Beating yourself up won't help the situation. So put down that stick please.
Over the years I've tried several tactics from punishment which makes life harder to begging.
Neither of those are likely to succeed, they're not healthy approaches. Ultimately you've settled on a path where she hasn't been taught skills and therefore has no confidence to try. That won't help depression.
Instead of viewing her behaviour as "bad" or "a problem" , how about viewing it as a reflection of skills and motivations? Your behaviour has inadvertently driven hers, and hers is inadvertently driving you - but you can slowly start to change that pattern.
She doesn't do laundry because she doesn't know how, doesn't have the confidence, and because she lives in an environment where she receives a desirable outcome if she doesn't do it (because you will then do it).
Think about how you can address that together - involving her in the decisions not imposing them.
Start with a conversation: that it's an important skill for her to have, you want to support her, and you see this as one change she can make that will make her feel better because it gives her control /something to achieve, and you will be there to support with questions and advice but will not be doing it for her.
That kind of thing - not blaming, not criticising, not dictating, but where you want to reach, positive ways you'll get there, and so on. It's a small thing but it will give her a sense of achievement which is very important in rebuilding confidence/self-esteem and recovering from depression.
Pick one goal at a time. This is about changing both of your behaviours not focusing on her as the "problem" or you as the "problem" - there is a dynamic between both of you (neither of you are "problems" you just have some challenging habits to break), but that can be changed.

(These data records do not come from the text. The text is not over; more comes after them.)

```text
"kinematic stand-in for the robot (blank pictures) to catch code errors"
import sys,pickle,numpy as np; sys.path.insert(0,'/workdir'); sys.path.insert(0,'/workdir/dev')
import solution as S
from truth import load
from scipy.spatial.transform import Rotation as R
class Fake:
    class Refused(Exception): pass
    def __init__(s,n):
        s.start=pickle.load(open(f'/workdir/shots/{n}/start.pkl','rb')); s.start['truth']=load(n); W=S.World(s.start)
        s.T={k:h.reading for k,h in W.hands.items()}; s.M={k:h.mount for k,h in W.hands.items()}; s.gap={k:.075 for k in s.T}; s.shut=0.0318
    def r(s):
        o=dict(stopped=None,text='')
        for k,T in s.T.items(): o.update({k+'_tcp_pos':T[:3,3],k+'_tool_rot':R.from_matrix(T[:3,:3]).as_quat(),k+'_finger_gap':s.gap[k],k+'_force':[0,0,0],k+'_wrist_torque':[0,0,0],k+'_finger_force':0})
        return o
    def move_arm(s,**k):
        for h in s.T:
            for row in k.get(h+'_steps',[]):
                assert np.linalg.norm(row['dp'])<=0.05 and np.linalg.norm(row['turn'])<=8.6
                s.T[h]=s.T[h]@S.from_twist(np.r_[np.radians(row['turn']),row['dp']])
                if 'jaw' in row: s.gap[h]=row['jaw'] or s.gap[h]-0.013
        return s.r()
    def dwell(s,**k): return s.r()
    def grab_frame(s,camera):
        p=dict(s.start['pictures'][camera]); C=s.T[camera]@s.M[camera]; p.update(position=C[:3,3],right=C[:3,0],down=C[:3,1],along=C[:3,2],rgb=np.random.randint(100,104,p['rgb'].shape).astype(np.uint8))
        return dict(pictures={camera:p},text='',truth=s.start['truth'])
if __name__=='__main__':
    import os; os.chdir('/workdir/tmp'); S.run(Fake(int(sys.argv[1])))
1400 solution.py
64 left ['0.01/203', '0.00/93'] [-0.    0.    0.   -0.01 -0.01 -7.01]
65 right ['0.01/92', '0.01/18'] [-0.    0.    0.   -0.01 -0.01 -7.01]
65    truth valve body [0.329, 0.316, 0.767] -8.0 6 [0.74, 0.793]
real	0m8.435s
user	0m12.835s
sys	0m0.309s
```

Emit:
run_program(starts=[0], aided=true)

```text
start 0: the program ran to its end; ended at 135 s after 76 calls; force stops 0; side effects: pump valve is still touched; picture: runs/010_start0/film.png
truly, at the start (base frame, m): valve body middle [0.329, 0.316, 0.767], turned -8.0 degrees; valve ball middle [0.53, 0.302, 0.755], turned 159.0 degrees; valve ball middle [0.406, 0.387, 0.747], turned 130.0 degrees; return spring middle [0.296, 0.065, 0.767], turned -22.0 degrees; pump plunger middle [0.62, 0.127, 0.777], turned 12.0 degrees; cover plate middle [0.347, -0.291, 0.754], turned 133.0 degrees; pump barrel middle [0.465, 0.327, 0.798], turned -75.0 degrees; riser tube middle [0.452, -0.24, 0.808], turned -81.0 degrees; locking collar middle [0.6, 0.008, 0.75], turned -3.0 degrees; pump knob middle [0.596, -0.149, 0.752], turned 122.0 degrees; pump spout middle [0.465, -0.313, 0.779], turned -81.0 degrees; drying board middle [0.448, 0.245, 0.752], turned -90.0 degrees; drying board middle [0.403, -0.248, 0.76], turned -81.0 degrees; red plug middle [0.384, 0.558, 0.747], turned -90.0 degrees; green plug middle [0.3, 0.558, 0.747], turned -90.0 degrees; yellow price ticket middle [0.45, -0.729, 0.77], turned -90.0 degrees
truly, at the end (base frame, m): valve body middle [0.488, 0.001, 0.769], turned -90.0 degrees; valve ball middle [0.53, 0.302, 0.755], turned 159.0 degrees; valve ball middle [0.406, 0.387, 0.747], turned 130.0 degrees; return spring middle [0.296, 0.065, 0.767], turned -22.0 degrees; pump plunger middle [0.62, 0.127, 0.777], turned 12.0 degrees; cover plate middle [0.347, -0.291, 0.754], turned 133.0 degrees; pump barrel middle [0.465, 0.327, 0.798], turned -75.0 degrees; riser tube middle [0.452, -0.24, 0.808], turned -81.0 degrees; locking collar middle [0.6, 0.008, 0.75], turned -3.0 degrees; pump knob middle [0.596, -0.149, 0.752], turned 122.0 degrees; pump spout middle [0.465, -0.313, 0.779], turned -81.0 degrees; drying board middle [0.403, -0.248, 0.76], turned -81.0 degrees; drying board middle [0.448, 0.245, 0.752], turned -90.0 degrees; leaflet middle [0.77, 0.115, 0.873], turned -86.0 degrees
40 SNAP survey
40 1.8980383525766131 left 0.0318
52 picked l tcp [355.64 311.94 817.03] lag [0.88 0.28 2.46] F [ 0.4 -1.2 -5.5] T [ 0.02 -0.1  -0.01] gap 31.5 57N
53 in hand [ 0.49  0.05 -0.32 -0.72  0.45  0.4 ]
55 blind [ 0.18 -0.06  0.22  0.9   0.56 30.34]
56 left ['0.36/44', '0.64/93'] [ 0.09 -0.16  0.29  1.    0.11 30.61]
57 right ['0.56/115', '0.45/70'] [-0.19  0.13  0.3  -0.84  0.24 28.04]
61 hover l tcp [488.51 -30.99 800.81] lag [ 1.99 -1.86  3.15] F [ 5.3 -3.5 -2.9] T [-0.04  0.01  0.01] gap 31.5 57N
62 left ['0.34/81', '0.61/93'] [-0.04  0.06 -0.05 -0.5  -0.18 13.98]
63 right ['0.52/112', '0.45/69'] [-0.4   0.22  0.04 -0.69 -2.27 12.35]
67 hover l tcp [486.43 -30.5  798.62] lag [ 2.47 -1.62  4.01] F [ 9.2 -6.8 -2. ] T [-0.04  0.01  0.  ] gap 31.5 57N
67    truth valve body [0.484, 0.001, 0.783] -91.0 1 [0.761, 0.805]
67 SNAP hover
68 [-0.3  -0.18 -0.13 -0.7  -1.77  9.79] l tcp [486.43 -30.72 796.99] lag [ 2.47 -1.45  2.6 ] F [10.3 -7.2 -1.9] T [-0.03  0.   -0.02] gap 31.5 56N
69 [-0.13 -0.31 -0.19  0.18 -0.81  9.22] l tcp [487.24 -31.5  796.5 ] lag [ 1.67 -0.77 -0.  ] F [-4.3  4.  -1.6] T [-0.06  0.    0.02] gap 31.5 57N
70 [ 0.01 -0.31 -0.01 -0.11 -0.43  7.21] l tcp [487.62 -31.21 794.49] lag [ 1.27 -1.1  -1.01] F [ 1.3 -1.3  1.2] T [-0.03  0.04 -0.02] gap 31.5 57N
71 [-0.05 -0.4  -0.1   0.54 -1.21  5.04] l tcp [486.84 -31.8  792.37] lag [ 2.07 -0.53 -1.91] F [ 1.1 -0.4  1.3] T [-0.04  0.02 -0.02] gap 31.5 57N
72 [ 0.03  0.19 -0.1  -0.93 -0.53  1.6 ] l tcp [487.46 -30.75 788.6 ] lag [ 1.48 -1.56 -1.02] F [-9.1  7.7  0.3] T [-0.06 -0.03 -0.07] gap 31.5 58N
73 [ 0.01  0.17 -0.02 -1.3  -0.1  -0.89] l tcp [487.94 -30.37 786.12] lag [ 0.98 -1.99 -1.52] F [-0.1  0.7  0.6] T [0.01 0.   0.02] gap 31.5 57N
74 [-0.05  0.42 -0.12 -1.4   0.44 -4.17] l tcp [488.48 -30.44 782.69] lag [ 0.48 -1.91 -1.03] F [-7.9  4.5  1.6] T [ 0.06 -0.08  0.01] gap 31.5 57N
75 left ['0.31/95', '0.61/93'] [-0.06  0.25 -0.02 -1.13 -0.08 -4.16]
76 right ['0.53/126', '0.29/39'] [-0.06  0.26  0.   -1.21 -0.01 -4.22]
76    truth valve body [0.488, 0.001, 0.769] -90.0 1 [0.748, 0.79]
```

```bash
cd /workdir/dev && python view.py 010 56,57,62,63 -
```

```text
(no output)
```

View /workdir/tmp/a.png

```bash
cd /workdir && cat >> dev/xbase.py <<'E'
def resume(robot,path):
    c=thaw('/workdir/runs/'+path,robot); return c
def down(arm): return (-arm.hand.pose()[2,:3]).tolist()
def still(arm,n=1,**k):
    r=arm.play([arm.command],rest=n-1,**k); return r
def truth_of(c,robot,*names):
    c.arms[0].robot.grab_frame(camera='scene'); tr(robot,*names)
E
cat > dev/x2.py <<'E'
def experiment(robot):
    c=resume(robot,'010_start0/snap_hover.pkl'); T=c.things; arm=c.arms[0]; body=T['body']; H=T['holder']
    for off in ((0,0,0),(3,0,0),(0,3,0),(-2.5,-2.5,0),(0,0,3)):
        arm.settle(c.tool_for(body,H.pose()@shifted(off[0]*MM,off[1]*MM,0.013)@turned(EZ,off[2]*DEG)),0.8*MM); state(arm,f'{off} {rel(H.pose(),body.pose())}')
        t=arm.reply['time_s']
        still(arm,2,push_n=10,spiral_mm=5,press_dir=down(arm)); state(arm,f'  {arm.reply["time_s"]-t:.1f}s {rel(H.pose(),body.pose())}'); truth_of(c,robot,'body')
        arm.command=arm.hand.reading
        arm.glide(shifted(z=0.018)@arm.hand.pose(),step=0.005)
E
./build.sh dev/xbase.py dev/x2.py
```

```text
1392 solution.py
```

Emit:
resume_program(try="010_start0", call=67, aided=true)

It will be uncomfortable to start with because change always is, but with repetition and success it will feel comfortable.
Behavioural activation is also a useful strategy for managing depression - essentially that by starting very small and forcing yourself to do activities, your motivation and confidence returns and enables you to do more.
Step away from punishing, begging, blaming (yourself / her). All that will do is damage both of you. Maybe you could look at CBT resources on assertiveness and communication and maybe self-esteem for yourself? Could give you some useful ideas and tactics.